Introdotti dal solito saccente e prolisso maestro di cerimonie, gli Yes, nel loro concerto al Tendastrisce di Roma, hanno rischiato, per il rotto della cuffia, di essere risucchiati in quella sorta di “notte dei morti viventi” da qualche anno in scena a Roma. Solitamente partecipa a queste serate un pubblico di attempati appassionati del cosiddetto “genere progressive” piuttosto di bocca buona, pronti a sbavare anche per la più scadente band, purchè ben stagionata. È questo, purtroppo, lo scenario musicale romano, vecchie glorie, qualche gruppo di raccomandati, protetti dalle varie confraternite che gestiscono la musica rock a Roma, nessuno spazio a gruppi emergenti (il più delle volte nemmeno pagati). Poi ci si lamenta della mancanza di validi gruppi rock e della stasi del mercato discografico…



Dopo questa doverosa introduzione il vostro recensore si è ripromesso di non andare più ad ascoltare concerti del genere per amore, come in questo caso, di musicisti che definire straordinari è troppo poco.
Gli Yes sono stati insieme ai leggendari King Crimson (i capostipiti) e ai primi Genesis, la più alta espressione del cosiddetto rock romantico (e/o progressive) e il sottoscritto, li considera tra i più grandi gruppi della storia del rock.

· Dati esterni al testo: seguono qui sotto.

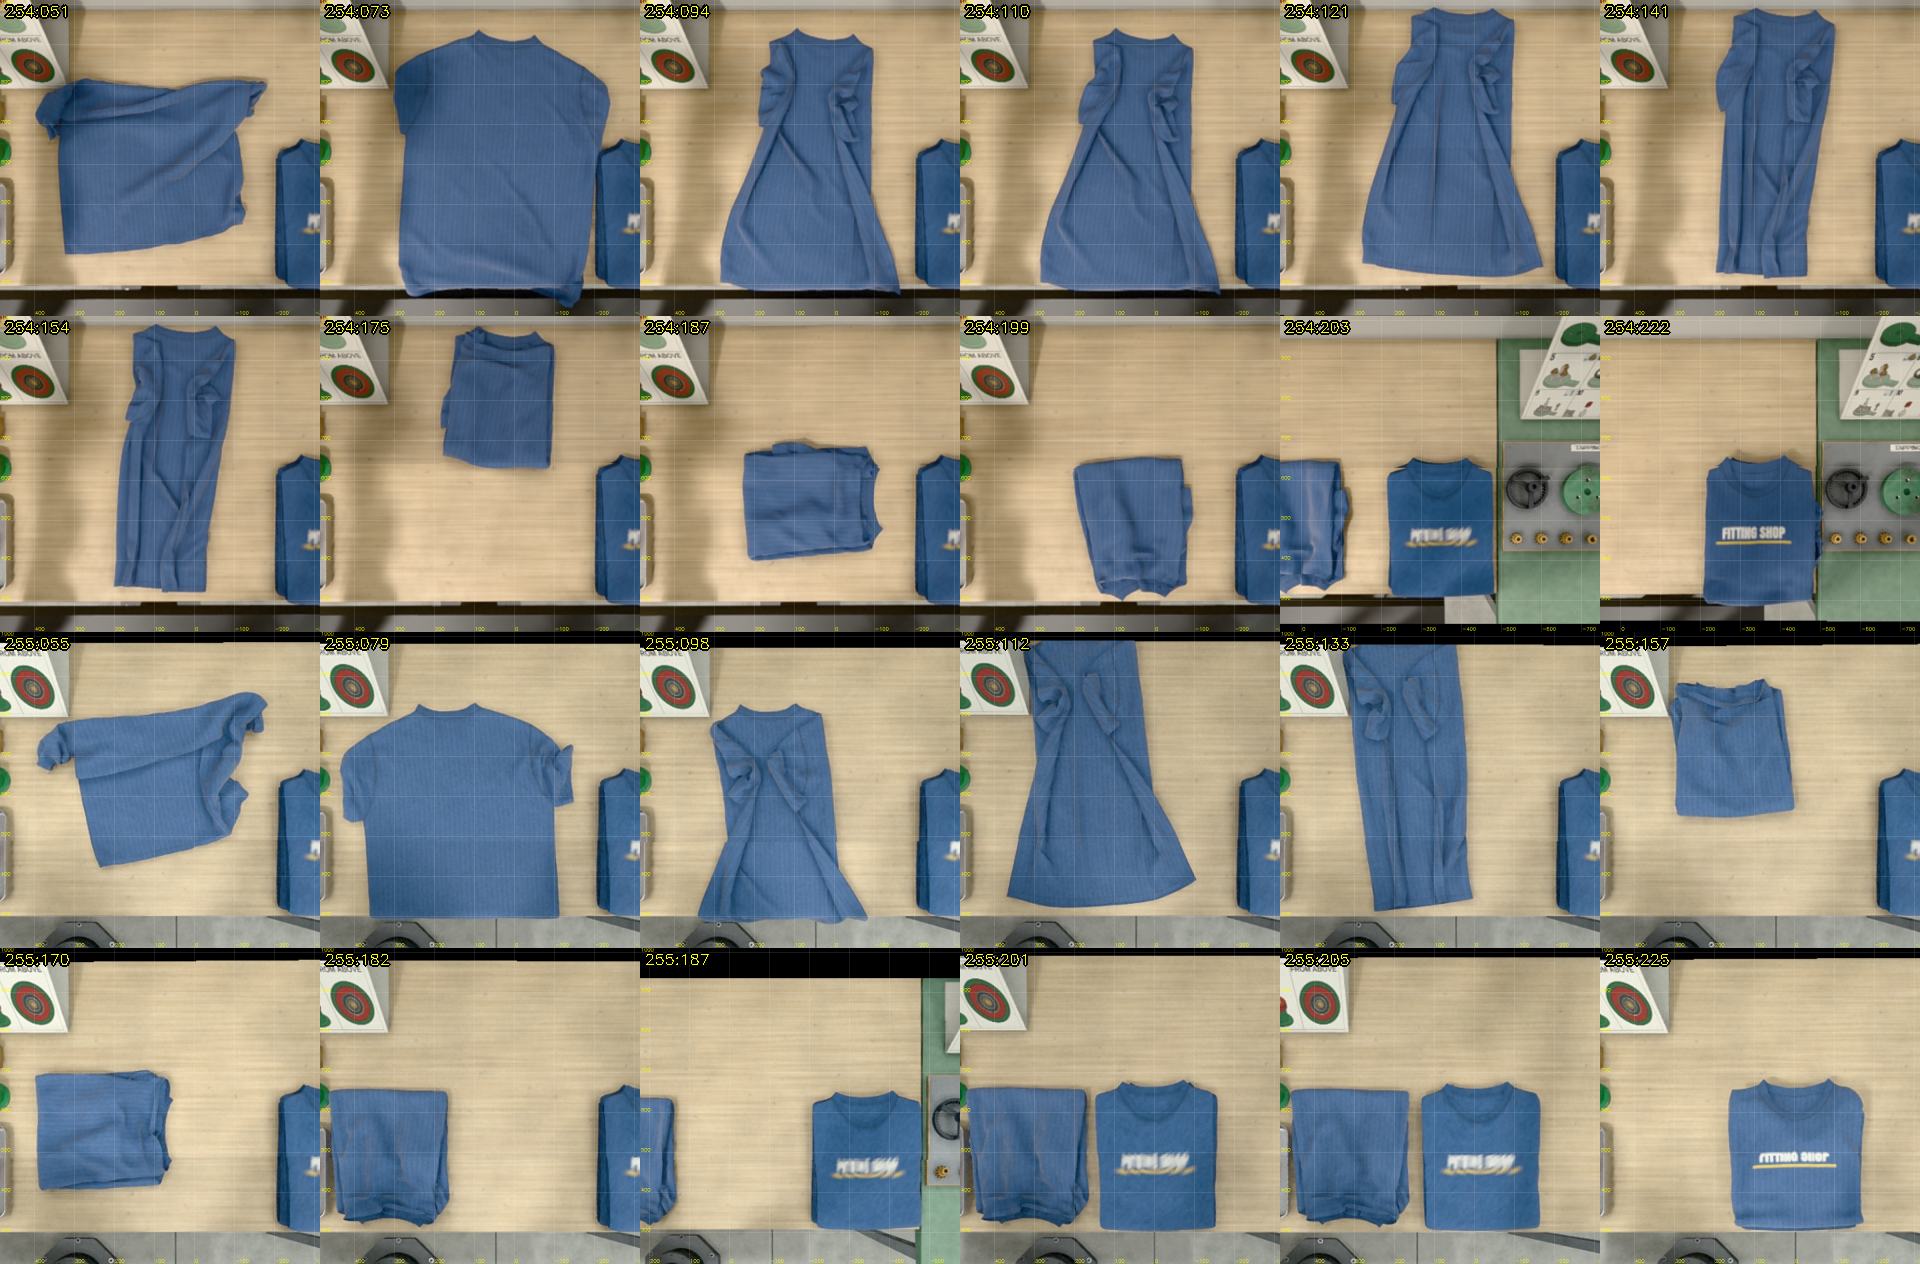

Il loro stile prevedeva la perfetta fusione fra influenze rock, classiche, jazz e cori al livello dei Beach Boys e poteva vantare sulla maestria di solisti del calibro di Bill Bruford alla batteria, Cris Squire al basso, Rick Wakeman al piano e tastiere, oltre quell’autentica leggenda della chitarra rock che è Steve Howe.
Proprio Howe, nonostante i sessantadue anni, l’altra sera ha manifestato ancora una volta tutta la sua grandezza sulla elettrica.
Li ascoltammo per la prima volta nel 1971 quando “The Yes Album” era entrato in classifica negli USA e rimanemmo colpiti nel vedere un chitarrista rock esibirsi con una chitarra jazz (Gibson ES 175) e con uno stile così personale.
La leggendaria chitarra era con lui a Roma quando, suonando Yours Is No Disgrace, tratta appunto da “The Yes Album”, ci ha riportato a quei memorabili periodi.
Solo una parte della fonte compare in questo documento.